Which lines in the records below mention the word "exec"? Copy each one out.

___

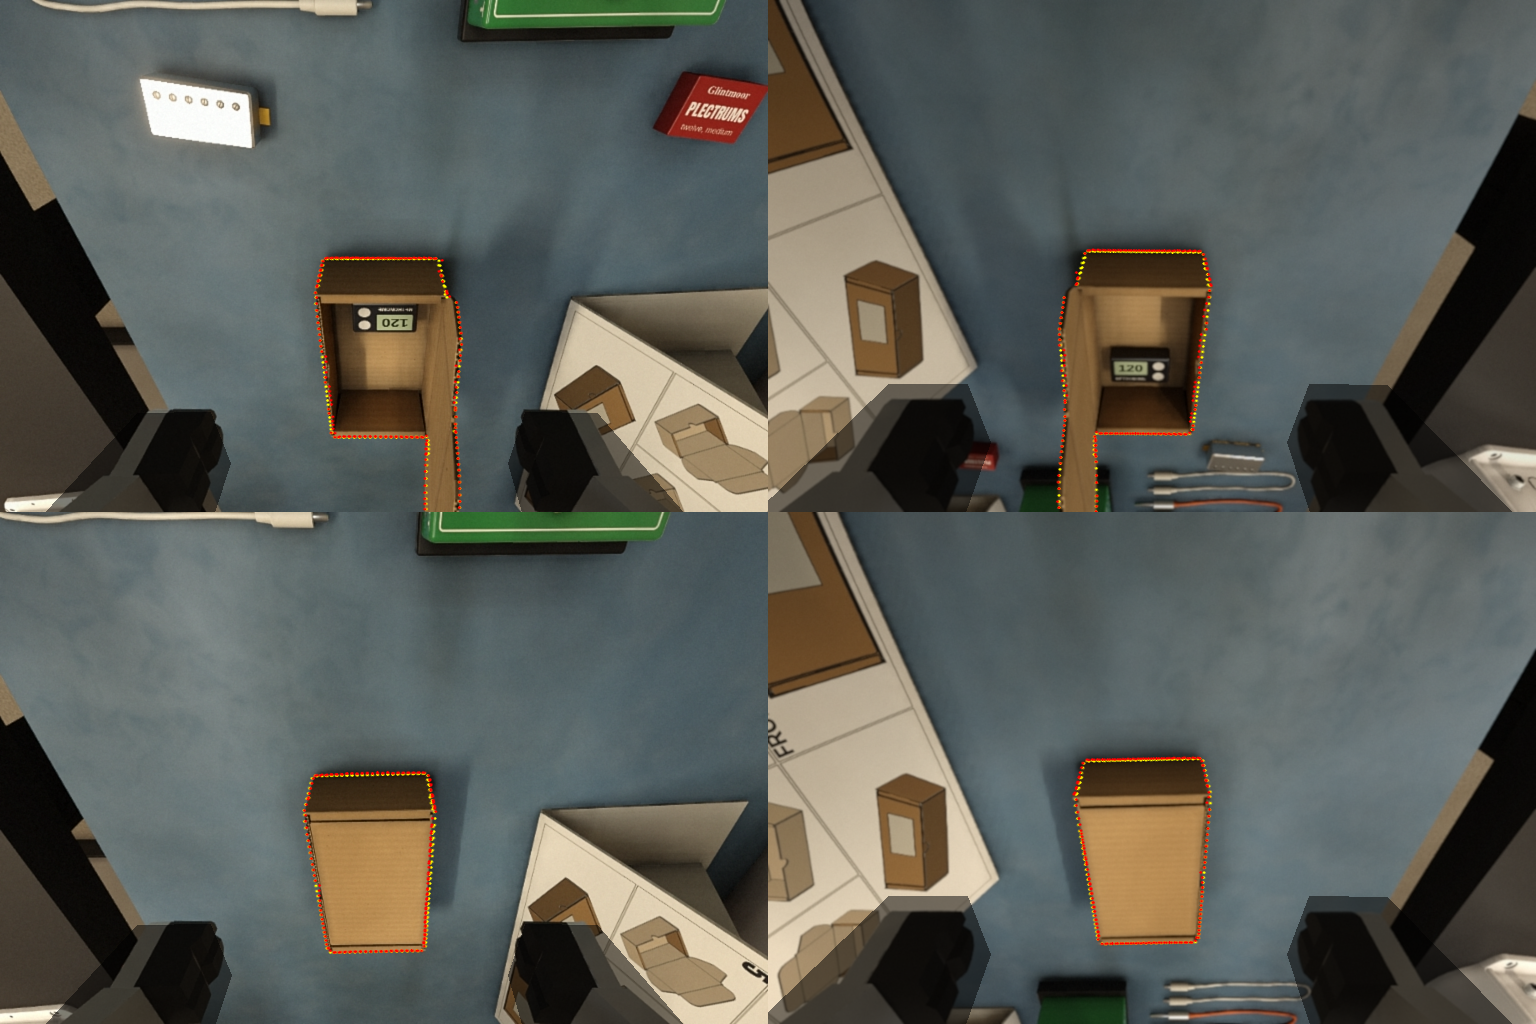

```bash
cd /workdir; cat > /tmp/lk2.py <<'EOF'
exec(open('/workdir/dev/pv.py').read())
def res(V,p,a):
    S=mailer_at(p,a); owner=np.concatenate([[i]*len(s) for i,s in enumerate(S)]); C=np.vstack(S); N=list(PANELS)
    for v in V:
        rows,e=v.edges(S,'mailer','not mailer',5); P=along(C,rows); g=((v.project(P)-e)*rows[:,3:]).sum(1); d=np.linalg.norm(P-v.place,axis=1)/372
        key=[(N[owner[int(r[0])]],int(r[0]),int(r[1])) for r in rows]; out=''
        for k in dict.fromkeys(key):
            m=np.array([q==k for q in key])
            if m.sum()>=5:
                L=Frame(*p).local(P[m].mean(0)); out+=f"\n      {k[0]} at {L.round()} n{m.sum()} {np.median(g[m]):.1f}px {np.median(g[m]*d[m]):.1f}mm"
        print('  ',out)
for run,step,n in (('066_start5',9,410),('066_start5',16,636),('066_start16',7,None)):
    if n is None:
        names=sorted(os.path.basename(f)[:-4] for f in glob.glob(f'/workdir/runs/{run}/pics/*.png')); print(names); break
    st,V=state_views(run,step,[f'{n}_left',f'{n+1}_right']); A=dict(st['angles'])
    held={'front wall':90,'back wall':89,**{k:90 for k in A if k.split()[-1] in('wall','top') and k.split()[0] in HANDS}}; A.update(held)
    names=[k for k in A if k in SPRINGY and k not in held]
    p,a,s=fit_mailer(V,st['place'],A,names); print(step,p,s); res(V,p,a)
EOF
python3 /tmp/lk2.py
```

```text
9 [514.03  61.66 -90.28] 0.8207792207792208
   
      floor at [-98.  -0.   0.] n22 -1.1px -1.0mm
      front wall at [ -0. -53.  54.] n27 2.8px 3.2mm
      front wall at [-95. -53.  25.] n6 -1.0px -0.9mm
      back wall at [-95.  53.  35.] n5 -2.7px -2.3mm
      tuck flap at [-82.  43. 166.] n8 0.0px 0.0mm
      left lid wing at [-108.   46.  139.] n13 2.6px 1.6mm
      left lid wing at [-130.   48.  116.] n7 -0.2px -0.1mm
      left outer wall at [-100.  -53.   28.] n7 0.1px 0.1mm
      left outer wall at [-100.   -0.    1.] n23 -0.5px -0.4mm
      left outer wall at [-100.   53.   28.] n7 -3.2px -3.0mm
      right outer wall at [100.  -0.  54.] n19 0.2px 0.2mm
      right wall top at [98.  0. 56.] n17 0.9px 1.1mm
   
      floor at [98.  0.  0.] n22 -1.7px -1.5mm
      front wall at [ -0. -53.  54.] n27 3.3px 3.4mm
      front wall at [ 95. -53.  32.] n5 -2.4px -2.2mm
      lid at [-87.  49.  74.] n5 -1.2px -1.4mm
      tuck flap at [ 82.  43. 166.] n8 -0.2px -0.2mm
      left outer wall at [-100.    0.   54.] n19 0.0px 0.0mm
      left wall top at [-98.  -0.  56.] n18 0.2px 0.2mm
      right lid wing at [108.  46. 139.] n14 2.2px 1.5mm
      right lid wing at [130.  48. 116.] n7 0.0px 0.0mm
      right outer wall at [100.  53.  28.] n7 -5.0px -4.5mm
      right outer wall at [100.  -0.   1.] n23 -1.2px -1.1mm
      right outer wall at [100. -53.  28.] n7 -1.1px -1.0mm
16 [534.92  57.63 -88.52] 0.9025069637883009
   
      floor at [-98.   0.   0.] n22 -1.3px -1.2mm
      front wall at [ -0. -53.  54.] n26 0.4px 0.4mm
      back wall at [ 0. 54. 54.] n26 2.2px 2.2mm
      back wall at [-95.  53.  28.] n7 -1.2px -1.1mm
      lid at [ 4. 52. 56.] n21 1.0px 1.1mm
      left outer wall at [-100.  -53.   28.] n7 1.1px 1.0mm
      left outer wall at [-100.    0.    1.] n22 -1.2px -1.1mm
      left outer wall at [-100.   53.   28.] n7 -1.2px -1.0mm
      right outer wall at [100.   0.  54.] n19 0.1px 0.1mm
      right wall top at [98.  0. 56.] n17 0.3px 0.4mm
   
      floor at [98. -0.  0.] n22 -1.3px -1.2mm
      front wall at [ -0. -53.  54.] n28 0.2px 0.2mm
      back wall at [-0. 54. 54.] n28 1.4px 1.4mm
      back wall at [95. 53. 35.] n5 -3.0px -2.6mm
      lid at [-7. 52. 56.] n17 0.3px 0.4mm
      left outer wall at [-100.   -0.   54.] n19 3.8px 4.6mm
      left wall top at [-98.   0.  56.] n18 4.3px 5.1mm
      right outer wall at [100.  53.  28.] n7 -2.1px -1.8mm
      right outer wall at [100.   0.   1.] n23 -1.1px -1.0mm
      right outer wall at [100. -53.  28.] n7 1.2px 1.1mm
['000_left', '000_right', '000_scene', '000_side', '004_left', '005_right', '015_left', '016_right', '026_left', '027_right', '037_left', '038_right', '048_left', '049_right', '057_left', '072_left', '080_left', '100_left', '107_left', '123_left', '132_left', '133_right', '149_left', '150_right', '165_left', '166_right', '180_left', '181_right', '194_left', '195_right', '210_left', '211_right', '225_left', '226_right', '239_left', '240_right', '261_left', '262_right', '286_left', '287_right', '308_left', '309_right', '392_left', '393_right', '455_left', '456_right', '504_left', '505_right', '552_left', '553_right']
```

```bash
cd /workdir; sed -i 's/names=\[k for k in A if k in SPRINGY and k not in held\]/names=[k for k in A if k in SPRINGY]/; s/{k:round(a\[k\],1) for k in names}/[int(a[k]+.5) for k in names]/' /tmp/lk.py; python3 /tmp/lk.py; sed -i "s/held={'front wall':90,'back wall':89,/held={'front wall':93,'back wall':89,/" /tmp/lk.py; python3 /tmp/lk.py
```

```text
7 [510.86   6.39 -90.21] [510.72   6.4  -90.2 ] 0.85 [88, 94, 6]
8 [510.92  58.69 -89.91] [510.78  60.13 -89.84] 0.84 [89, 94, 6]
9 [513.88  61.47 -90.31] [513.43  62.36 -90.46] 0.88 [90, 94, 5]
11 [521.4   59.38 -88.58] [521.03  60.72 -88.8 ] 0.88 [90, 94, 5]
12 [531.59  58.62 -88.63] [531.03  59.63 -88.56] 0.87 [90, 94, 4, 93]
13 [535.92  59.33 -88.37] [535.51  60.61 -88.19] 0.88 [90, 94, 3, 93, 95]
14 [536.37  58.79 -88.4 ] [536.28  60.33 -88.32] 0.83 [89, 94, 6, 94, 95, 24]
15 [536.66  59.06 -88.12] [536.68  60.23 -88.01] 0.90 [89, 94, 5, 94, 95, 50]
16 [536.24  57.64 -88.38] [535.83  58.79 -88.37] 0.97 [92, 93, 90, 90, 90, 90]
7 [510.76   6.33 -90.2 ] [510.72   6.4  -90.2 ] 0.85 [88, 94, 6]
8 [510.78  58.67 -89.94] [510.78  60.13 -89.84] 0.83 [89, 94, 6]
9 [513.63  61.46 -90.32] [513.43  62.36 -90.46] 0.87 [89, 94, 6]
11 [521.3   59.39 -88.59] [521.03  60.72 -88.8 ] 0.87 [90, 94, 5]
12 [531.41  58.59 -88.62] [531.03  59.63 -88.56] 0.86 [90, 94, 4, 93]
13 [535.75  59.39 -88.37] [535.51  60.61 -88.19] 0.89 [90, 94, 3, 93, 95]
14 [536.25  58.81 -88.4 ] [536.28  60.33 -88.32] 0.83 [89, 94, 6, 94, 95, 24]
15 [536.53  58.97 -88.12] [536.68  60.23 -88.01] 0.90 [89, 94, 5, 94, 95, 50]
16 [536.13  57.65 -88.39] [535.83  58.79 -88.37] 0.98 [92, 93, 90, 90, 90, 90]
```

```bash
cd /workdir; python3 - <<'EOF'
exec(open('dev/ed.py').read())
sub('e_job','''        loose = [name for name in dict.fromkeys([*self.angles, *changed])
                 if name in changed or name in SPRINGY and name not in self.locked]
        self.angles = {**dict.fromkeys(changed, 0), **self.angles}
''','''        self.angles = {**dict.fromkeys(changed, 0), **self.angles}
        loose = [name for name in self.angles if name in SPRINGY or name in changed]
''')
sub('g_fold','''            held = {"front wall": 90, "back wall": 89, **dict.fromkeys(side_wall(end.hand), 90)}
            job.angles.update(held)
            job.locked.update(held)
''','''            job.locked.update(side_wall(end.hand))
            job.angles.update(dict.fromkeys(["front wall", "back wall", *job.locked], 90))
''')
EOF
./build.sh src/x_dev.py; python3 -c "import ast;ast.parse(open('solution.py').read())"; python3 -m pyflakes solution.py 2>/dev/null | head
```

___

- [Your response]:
exec(open('/workdir/dev/pv.py').read())
exec(open('dev/ed.py').read())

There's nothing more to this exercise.